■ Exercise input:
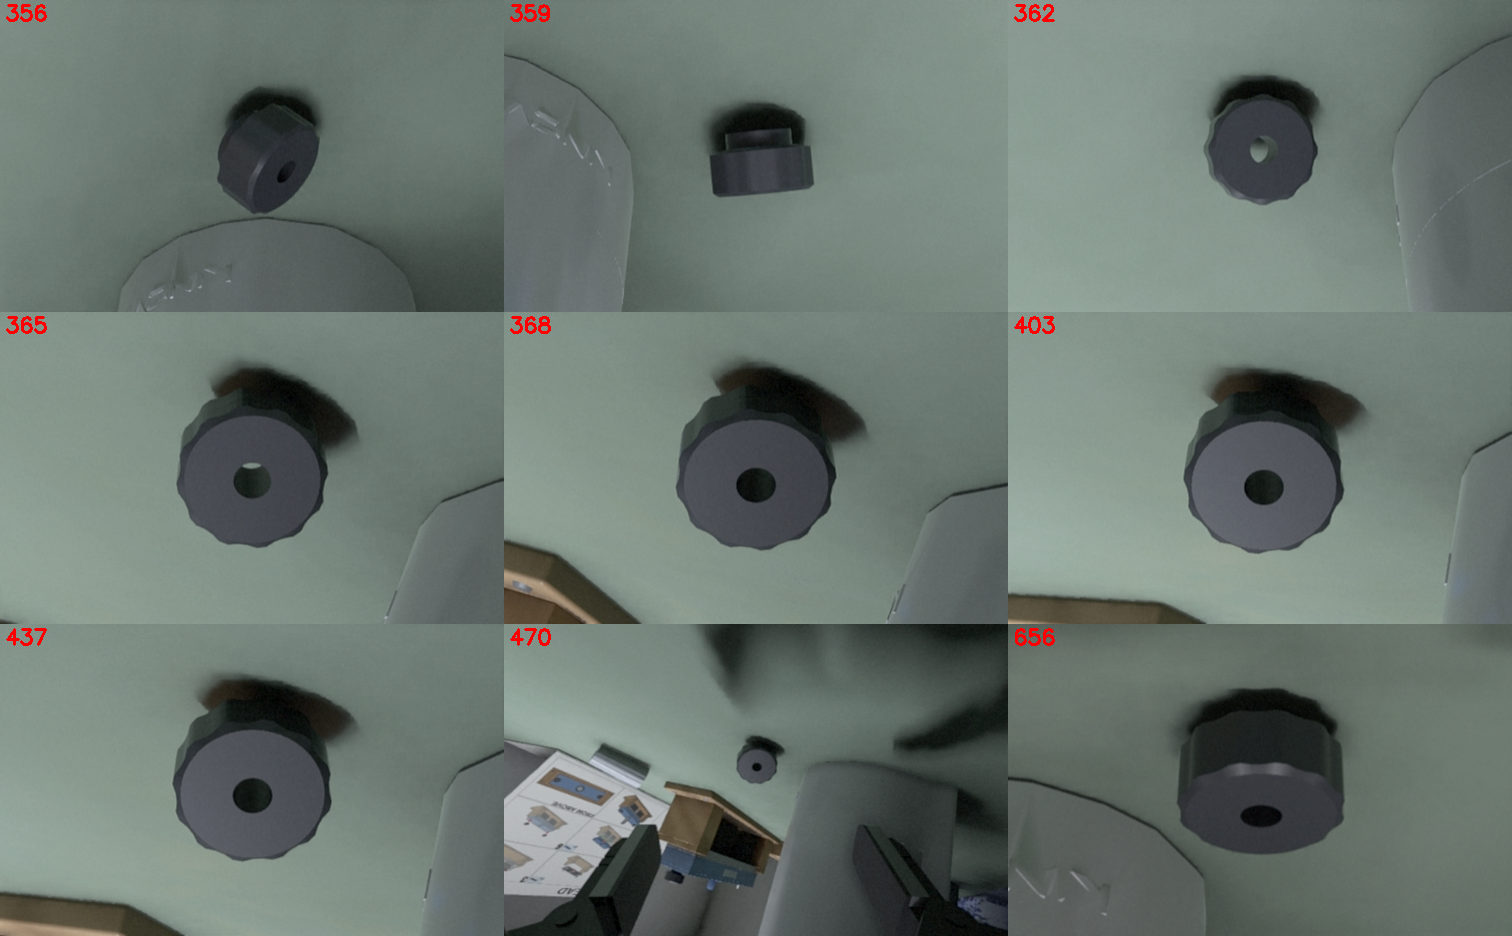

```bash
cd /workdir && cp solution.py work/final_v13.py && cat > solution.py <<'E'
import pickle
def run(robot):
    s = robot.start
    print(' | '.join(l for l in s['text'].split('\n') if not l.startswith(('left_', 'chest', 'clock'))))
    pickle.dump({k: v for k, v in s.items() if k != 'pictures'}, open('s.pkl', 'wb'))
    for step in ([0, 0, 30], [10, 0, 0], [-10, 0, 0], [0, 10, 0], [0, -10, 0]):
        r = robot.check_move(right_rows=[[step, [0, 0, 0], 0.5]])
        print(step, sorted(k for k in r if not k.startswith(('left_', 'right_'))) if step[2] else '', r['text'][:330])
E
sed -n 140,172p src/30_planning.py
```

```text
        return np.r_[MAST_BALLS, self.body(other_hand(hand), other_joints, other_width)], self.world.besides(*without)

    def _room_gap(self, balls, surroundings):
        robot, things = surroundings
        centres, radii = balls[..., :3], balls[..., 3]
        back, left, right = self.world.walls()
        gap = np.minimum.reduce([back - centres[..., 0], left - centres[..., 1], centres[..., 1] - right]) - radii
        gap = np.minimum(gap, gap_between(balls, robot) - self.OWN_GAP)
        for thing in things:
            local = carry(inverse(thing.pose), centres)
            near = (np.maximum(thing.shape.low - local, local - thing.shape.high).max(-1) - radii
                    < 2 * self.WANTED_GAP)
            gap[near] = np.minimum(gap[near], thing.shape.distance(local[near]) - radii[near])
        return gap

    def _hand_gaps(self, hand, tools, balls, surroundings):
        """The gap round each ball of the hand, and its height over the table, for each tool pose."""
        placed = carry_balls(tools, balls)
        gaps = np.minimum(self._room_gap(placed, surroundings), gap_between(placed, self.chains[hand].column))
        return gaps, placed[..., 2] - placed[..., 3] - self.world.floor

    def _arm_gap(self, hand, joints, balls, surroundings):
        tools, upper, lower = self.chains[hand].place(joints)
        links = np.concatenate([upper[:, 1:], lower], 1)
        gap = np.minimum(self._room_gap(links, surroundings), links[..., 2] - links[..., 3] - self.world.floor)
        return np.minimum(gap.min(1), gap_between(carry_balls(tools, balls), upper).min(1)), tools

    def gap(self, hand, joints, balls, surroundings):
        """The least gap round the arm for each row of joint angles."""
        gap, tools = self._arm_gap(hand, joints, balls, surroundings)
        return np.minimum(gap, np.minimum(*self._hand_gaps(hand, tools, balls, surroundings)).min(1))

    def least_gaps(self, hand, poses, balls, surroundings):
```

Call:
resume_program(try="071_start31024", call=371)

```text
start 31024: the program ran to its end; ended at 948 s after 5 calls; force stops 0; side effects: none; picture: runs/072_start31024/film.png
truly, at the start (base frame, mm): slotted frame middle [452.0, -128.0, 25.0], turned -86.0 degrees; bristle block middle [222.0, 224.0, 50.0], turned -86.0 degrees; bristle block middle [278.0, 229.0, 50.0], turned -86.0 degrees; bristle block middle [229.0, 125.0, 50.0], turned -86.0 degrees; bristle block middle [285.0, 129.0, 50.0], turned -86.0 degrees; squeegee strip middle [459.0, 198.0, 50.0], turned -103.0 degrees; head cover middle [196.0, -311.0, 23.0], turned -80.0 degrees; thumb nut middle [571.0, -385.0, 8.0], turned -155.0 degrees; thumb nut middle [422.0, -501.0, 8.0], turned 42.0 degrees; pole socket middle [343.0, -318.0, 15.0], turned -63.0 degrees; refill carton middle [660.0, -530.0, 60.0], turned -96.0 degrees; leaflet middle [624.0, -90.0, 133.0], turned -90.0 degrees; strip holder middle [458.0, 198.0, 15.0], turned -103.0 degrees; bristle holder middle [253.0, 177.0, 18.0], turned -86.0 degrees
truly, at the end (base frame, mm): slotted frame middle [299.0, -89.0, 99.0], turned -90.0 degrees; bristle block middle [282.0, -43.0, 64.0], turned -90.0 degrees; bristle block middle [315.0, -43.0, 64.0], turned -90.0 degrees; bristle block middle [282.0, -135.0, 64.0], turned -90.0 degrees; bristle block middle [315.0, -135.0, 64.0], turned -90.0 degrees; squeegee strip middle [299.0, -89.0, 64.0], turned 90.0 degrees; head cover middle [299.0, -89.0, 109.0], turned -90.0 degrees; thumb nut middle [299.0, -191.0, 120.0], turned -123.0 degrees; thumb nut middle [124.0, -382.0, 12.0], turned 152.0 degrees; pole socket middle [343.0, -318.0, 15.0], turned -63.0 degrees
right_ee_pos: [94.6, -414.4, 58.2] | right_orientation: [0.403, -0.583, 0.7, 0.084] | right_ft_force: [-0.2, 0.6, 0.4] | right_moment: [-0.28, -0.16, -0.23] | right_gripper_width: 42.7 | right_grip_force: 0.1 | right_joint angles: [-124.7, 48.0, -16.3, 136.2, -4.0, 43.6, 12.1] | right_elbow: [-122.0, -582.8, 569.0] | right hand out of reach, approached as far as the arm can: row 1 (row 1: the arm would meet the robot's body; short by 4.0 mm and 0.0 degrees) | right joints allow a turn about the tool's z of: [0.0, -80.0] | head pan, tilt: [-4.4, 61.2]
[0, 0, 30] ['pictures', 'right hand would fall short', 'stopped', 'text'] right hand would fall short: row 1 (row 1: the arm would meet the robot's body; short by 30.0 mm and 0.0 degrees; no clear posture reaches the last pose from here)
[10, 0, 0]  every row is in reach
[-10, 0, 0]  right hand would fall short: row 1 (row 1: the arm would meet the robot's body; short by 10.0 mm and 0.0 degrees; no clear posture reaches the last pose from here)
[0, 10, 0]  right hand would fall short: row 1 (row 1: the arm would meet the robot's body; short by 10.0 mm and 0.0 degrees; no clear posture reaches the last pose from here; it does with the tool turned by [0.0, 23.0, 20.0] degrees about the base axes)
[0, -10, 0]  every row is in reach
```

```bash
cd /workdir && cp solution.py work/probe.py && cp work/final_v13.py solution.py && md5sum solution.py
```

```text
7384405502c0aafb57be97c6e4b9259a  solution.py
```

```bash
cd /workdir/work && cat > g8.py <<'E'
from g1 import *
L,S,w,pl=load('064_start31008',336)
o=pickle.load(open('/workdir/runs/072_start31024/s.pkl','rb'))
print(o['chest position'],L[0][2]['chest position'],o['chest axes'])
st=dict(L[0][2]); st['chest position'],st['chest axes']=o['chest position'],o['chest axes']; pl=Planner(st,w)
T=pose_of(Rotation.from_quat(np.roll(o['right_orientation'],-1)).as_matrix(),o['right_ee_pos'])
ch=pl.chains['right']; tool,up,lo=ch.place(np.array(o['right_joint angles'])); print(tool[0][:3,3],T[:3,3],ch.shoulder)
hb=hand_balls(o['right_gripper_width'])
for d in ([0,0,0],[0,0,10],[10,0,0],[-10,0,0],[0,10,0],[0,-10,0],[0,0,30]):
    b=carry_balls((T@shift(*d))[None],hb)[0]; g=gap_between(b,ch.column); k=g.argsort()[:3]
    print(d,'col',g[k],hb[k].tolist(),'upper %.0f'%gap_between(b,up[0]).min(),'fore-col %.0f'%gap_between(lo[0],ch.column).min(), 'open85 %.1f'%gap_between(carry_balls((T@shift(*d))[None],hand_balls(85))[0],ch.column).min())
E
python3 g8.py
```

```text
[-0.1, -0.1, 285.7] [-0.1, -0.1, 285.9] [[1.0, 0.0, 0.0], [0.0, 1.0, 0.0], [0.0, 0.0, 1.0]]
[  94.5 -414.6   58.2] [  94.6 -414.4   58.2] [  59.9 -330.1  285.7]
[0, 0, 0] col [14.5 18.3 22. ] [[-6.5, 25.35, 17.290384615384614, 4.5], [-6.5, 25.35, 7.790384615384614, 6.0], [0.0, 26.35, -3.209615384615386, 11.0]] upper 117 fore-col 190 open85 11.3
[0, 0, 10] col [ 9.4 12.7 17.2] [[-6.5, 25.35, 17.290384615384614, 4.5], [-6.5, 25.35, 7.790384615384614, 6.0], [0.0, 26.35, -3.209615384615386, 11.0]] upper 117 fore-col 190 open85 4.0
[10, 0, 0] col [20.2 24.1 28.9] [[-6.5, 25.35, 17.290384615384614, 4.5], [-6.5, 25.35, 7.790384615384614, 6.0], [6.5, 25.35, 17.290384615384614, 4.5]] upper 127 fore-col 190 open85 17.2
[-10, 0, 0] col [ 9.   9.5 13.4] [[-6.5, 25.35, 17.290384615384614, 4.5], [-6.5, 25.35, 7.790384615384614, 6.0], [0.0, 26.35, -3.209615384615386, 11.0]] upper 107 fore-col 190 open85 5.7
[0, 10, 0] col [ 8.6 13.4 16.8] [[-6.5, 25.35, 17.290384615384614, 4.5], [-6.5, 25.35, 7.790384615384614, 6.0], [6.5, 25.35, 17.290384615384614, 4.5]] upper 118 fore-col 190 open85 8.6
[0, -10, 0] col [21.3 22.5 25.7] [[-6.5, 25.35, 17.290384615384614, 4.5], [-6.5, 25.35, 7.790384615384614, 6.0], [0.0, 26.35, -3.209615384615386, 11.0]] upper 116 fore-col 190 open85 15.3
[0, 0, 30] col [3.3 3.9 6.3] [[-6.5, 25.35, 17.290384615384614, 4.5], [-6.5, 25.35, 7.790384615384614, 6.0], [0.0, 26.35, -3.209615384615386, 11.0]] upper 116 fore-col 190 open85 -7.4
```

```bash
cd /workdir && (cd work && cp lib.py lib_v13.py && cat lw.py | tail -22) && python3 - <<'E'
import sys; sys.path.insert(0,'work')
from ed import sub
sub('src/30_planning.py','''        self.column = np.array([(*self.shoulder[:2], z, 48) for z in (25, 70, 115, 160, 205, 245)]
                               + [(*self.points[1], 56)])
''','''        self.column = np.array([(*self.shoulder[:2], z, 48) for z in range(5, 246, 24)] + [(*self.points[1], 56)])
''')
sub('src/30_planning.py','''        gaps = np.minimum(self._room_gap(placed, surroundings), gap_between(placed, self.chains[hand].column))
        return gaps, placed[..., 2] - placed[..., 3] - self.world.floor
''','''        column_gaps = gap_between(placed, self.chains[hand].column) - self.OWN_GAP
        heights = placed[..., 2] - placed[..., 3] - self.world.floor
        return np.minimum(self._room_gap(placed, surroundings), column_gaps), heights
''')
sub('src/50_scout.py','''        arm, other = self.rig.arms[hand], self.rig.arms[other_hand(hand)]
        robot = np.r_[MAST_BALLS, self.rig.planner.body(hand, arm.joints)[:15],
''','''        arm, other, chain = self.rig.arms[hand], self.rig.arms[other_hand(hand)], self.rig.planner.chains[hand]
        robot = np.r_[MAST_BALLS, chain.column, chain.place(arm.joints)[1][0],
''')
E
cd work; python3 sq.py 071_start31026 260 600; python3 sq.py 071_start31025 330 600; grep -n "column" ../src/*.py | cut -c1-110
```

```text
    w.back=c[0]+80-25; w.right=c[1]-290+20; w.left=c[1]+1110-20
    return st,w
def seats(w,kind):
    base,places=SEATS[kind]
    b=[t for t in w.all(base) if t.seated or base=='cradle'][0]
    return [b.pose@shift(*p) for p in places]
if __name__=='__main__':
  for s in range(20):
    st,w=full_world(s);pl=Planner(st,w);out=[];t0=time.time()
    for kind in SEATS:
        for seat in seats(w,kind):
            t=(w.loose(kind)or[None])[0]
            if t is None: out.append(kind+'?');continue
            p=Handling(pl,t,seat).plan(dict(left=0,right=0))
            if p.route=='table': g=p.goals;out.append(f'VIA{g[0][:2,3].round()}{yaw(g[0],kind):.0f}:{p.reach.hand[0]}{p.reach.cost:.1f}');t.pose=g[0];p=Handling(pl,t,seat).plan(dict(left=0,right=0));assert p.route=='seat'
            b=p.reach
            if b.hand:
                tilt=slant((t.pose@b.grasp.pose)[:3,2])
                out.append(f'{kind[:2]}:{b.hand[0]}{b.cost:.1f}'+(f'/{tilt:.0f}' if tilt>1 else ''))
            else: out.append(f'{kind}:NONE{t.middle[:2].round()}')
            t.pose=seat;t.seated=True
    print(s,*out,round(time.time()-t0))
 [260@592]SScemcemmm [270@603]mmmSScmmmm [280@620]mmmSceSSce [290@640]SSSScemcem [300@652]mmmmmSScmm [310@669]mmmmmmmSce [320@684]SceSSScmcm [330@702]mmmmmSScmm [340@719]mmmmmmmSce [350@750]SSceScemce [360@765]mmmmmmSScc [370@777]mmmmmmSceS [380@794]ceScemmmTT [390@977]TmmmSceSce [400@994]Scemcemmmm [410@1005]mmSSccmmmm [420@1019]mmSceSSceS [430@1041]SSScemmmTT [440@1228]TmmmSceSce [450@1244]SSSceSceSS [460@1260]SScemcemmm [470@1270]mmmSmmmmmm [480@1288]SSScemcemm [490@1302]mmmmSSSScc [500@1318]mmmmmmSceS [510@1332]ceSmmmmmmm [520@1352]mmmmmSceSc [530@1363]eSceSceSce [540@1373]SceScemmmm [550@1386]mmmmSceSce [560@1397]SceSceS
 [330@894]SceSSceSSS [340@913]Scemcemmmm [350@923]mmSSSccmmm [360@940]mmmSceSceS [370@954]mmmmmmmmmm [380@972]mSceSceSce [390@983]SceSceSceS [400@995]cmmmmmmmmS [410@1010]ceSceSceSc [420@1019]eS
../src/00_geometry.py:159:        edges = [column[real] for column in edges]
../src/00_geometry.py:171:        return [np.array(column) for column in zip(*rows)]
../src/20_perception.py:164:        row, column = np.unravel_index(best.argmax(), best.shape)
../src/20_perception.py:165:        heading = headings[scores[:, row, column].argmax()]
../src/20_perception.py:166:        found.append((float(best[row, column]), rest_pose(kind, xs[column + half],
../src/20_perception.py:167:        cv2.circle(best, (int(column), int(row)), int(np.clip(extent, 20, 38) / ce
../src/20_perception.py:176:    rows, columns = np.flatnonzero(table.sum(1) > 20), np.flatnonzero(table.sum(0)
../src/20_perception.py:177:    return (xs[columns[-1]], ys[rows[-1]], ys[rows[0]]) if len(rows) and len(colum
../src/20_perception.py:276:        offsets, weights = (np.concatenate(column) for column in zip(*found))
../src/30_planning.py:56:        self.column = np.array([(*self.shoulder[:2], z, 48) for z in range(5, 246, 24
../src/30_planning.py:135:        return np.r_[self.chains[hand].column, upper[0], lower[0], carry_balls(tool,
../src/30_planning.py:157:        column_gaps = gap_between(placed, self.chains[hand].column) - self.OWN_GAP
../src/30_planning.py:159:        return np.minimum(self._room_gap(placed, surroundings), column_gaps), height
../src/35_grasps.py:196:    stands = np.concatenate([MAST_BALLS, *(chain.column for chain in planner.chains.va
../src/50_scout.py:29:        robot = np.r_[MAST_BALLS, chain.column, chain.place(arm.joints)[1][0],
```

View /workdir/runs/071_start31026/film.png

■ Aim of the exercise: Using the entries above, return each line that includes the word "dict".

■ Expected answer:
st=dict(L[0][2]); st['chest position'],st['chest axes']=o['chest position'],o['chest axes']; pl=Planner(st,w)
            p=Handling(pl,t,seat).plan(dict(left=0,right=0))
            if p.route=='table': g=p.goals;out.append(f'VIA{g[0][:2,3].round()}{yaw(g[0],kind):.0f}:{p.reach.hand[0]}{p.reach.cost:.1f}');t.pose=g[0];p=Handling(pl,t,seat).plan(dict(left=0,right=0));assert p.route=='seat'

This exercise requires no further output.